11. In consequence of the above order appeal of the assessee succeeds to the extent and in the manner indicated above.
12.
--With respect I disagree with my learned brother, Mr. Sikandar Hayat Khan, as to the meaning of the term erroneous as understood by him. According to him the term means only what deviates from law. The term is not defined in the Income Tax Ordinance, 1979. It is defined in Black's Law Dictionary, Fifth Edition at page 486 as involving error; deviating from the law. A simple error, according to this definition will also be, an error whether it be deviating from law or not. As also deviating from law will be an error. So there can be two situations covered bye, the term. One of a simple error, and the other of the an error of law. Anything reflecting either can be designated as 'erroneous'. Deviation from law, therefore, will not only amount to an error according to the definition,. It will also include a common sense error, i.e. a mistake not only of law, but also of fact. The learned Brother in interpreting the term has restricted the meaning only to deviation' from law. What I understand it to mean, in addition to deviating from law, is an error of any kind the result of which in relation to an assessment may be prejudicial to be interest of revenue. In this context an error of calculation, which works to the detriment of revenue, will also be an error falling within the ambit of this term. To correct the same it will be within his right for the Inspecting Assistant Commissioner to move and set it right either by passing an order himself or directing the assessing officer to do so, after going" through the relevant formalities.

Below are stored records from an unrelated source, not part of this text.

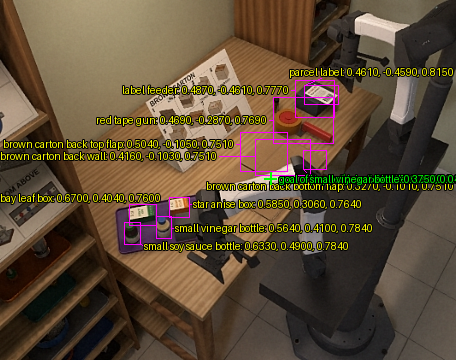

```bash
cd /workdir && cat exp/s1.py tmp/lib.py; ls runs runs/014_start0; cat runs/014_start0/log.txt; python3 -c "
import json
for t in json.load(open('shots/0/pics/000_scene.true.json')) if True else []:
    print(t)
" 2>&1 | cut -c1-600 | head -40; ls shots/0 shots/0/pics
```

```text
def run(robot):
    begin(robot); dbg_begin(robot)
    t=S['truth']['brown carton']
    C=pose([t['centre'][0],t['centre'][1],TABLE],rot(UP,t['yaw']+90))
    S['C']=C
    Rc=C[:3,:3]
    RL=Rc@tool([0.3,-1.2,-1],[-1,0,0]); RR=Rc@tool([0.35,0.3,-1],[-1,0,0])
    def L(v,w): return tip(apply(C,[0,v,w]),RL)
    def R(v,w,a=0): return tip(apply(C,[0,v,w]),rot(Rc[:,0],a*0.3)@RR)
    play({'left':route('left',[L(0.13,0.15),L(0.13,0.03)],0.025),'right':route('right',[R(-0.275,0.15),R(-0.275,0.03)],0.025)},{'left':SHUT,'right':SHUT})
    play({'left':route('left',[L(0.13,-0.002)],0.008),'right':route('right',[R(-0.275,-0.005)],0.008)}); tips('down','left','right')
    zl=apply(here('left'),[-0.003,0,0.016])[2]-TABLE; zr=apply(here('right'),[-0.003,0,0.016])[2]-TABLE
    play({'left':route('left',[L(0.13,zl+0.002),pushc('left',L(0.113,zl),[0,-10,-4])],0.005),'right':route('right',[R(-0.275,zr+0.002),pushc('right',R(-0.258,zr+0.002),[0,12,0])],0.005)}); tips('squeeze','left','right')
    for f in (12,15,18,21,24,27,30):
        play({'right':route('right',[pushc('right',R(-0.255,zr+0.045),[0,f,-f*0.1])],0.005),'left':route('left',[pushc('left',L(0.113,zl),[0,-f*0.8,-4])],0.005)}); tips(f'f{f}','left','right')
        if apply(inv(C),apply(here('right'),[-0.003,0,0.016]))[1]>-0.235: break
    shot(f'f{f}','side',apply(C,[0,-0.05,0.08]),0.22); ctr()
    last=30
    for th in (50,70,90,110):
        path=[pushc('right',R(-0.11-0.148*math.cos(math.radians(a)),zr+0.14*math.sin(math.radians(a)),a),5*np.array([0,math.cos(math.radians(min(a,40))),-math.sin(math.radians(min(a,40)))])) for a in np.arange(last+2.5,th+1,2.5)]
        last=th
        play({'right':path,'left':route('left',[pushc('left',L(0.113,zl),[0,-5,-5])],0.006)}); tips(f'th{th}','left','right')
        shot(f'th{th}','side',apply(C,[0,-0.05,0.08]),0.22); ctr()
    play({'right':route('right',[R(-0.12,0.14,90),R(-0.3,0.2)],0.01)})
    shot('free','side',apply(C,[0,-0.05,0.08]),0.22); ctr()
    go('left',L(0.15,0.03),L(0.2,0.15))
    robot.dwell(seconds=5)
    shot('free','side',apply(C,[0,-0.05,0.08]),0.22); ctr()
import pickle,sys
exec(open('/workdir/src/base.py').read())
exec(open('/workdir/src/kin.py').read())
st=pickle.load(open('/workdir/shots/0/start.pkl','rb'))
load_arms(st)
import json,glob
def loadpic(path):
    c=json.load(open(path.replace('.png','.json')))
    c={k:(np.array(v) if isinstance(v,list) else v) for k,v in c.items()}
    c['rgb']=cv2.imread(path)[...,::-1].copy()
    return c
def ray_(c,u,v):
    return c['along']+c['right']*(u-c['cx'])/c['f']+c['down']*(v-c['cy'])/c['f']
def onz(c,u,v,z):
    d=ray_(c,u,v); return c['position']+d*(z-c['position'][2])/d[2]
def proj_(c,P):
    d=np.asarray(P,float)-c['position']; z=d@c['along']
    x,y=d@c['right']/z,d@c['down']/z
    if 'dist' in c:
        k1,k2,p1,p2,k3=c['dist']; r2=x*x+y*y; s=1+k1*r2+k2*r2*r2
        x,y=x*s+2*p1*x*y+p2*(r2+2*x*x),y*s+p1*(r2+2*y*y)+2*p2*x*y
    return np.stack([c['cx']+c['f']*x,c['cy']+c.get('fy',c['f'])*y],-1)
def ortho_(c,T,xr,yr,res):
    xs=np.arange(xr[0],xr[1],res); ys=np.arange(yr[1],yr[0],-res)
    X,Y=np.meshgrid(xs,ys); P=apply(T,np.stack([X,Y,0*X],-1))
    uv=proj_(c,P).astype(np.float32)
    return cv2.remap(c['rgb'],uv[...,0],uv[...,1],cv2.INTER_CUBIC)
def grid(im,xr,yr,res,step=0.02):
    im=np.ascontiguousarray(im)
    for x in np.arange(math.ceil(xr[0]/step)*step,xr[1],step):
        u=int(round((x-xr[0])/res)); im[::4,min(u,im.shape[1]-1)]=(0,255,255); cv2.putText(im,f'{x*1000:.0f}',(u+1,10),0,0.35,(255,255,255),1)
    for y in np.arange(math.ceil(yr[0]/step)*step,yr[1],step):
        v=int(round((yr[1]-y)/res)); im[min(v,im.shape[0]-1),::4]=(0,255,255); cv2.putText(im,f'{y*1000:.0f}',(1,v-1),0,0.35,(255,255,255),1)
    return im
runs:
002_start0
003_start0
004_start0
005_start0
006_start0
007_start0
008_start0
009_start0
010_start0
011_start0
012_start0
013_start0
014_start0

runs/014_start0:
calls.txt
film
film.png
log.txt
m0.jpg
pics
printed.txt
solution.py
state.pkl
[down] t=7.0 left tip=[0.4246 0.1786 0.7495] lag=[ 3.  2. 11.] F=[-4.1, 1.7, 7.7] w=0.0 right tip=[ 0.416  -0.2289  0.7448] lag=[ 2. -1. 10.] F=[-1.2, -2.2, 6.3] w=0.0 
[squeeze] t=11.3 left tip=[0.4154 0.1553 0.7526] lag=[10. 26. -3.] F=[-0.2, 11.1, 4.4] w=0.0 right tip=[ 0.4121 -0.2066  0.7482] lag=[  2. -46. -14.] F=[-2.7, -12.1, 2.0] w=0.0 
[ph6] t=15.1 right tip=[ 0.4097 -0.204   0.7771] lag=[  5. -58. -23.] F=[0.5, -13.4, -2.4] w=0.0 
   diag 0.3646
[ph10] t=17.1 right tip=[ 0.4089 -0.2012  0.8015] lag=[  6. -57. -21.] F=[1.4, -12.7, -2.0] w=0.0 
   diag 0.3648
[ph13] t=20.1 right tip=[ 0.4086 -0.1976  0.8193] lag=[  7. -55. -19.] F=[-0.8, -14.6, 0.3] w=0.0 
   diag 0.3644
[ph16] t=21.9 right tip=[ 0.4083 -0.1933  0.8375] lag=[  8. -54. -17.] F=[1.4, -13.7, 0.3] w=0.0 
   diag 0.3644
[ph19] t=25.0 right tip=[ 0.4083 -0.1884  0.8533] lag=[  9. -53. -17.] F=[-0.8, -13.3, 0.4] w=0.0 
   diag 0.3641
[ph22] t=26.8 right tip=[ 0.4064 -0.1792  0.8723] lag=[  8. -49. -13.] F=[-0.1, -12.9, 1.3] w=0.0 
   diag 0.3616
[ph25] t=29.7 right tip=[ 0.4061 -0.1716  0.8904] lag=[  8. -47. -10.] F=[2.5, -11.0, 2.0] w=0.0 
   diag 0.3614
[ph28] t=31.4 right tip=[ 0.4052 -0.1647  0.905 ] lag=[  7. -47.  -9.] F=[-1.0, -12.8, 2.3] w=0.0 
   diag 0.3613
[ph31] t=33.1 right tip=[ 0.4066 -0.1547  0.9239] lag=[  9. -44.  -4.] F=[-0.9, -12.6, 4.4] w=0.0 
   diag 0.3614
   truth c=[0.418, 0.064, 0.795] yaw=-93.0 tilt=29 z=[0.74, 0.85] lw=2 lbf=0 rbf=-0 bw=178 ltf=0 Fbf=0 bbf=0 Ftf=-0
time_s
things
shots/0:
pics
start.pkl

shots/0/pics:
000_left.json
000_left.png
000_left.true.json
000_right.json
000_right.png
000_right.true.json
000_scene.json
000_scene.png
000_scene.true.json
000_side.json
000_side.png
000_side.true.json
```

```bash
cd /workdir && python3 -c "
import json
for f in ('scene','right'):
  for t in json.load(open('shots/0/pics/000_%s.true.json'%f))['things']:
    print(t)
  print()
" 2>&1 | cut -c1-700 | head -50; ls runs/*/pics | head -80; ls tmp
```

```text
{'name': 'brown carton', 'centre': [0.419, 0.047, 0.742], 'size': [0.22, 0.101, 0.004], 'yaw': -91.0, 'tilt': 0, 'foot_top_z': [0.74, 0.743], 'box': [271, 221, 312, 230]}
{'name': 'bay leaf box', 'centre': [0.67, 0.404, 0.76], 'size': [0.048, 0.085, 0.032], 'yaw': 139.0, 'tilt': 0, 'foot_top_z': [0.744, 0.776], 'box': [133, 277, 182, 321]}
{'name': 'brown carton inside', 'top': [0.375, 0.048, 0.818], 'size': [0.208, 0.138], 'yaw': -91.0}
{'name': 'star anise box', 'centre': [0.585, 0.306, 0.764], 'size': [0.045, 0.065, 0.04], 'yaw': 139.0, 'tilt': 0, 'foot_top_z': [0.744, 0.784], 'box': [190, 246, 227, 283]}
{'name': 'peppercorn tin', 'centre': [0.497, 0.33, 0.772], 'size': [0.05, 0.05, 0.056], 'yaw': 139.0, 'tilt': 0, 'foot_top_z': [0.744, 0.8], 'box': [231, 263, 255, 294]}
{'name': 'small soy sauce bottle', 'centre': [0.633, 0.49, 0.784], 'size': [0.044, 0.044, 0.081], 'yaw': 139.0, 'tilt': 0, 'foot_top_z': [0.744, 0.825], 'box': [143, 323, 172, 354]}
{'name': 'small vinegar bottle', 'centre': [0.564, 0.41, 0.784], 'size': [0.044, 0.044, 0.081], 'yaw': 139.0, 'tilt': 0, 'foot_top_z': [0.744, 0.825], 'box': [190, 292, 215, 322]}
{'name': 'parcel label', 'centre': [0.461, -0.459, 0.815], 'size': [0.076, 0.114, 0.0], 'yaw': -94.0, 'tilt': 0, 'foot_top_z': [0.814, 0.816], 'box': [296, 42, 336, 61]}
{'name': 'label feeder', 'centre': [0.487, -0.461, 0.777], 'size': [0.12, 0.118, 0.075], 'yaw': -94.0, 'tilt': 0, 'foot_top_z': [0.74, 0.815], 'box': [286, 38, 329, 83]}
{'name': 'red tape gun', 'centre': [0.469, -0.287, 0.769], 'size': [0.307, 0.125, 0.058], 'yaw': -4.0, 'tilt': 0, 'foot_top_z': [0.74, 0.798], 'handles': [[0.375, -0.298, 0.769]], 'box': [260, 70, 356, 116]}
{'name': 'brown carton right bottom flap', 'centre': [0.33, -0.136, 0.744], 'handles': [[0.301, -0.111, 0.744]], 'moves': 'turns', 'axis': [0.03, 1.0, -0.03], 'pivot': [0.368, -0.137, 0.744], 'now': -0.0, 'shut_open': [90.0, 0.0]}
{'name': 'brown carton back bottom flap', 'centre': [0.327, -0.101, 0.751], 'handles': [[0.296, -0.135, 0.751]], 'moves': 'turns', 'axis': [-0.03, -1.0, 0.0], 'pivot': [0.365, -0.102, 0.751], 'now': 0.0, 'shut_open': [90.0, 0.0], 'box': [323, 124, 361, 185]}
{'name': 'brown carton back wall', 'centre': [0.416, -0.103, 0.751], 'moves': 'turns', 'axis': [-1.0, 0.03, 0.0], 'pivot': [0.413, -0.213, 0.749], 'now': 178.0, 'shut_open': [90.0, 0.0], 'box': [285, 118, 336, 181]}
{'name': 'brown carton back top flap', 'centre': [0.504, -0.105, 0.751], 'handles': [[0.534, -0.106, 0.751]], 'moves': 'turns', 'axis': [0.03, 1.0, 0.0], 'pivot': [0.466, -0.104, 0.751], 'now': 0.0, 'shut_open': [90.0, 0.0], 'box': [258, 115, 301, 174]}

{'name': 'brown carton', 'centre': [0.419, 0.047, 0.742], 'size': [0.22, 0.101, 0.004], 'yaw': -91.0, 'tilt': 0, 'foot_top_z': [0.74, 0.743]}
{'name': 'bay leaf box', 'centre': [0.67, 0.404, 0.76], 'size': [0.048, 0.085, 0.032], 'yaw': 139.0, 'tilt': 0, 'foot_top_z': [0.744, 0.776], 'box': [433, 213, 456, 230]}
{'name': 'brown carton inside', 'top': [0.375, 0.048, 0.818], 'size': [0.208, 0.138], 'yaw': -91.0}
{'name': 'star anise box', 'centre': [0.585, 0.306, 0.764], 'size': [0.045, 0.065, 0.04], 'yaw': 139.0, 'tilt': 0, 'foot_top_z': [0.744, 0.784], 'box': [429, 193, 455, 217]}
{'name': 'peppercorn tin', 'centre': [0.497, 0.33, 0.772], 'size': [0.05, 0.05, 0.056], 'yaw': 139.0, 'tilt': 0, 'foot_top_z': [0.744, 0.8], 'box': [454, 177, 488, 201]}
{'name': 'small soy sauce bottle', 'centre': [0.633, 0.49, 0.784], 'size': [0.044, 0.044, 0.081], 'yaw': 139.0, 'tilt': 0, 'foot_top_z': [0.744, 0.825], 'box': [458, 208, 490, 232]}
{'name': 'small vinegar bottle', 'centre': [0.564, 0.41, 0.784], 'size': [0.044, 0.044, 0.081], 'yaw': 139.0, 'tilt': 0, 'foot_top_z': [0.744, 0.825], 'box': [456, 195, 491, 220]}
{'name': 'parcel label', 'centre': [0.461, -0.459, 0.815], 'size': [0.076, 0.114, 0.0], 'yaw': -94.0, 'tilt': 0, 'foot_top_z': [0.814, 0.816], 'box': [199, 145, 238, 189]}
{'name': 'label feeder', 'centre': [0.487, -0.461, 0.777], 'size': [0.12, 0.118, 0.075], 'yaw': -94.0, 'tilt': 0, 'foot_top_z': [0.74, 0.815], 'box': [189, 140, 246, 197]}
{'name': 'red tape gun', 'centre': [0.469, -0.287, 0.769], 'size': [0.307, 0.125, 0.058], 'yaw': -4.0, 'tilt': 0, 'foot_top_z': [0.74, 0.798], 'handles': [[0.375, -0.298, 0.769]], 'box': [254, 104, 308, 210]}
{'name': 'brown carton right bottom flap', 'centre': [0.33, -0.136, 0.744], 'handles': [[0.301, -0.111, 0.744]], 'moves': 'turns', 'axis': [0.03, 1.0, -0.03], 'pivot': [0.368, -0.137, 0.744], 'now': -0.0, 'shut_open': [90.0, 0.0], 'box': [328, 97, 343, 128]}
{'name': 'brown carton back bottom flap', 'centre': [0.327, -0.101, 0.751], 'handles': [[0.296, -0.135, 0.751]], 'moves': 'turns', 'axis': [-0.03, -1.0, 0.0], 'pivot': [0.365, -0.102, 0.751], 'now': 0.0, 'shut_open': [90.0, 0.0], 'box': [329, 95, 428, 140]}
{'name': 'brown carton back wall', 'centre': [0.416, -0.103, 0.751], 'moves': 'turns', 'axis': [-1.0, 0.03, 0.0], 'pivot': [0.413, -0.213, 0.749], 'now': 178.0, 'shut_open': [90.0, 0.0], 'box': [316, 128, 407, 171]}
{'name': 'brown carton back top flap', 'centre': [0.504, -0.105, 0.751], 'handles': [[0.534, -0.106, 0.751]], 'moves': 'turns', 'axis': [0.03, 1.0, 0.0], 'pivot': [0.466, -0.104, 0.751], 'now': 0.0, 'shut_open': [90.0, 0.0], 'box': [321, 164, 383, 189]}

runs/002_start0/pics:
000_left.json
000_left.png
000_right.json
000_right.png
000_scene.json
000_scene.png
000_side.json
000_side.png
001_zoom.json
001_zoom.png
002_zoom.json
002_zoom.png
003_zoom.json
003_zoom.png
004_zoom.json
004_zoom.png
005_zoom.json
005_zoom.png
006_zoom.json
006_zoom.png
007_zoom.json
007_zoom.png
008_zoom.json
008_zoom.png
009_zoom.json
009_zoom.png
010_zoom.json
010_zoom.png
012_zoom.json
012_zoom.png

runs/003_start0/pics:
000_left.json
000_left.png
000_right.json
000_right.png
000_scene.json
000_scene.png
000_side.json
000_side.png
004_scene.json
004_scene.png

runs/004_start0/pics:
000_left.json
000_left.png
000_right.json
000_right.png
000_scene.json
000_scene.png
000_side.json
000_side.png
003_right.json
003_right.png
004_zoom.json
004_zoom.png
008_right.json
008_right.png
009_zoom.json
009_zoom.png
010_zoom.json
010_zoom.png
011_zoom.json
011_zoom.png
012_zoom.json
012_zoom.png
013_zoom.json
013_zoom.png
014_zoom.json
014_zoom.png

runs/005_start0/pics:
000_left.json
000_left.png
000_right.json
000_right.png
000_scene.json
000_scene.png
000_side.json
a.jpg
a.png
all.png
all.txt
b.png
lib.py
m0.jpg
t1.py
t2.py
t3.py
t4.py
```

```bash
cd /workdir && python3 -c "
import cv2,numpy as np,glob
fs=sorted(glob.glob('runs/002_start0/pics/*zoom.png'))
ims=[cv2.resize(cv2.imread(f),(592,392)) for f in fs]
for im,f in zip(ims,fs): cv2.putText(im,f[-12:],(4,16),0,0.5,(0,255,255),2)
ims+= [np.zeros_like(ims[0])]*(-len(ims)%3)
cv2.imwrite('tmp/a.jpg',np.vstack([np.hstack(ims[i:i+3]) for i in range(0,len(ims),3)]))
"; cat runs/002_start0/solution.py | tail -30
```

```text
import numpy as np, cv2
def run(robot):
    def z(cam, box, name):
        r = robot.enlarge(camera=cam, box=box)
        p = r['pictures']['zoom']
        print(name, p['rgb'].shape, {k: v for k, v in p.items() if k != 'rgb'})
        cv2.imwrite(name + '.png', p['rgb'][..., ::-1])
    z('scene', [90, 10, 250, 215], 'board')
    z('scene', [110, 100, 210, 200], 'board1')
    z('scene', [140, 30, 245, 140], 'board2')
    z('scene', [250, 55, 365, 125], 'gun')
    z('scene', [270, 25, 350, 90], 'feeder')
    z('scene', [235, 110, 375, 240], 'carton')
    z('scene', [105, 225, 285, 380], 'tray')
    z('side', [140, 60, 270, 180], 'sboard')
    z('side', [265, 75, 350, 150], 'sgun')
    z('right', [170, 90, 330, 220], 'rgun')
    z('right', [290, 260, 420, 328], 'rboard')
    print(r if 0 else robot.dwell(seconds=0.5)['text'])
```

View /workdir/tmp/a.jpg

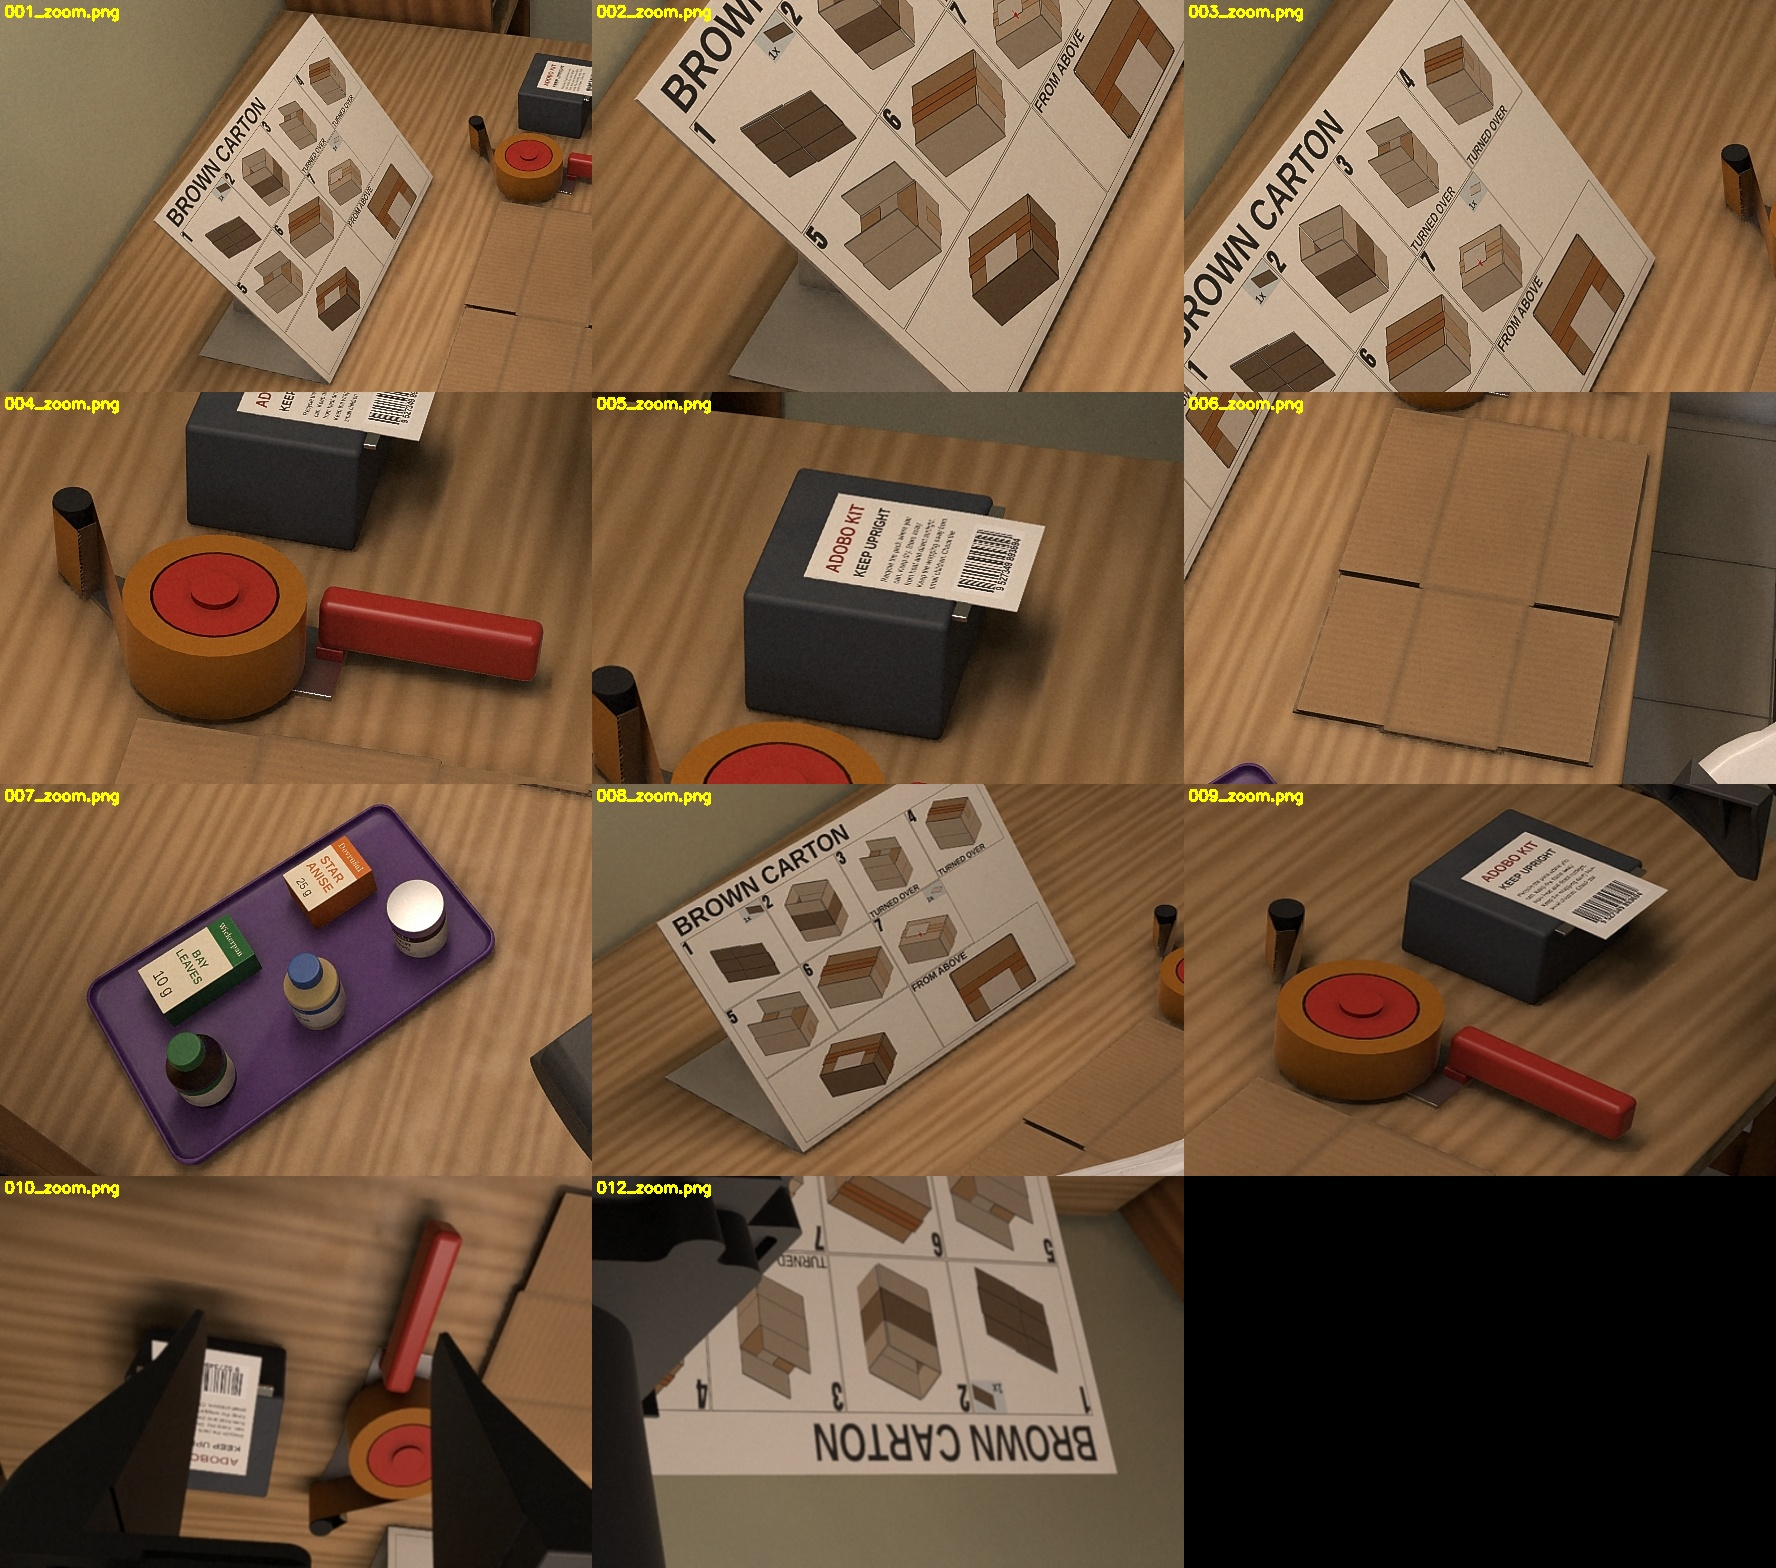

13. It can be seen that in this case there was an established history of application of gross profit rate at 20%. Throughout, this rate was applied, except in the year consideration, when deviating from the history the Income Tax Officer accepted the disclosed rate of 13.4%, without of course, any convincing reason. The fact came to light when the Commissioner carried out inspection and during the, course of the same happened to see the case. As a result of his note' to that effect, the Inspecting Assistant Commissioner later re-opened the assessment, exercising the power available to him under section 66-A of the Ordinance, 1979, where the term erroneous employed.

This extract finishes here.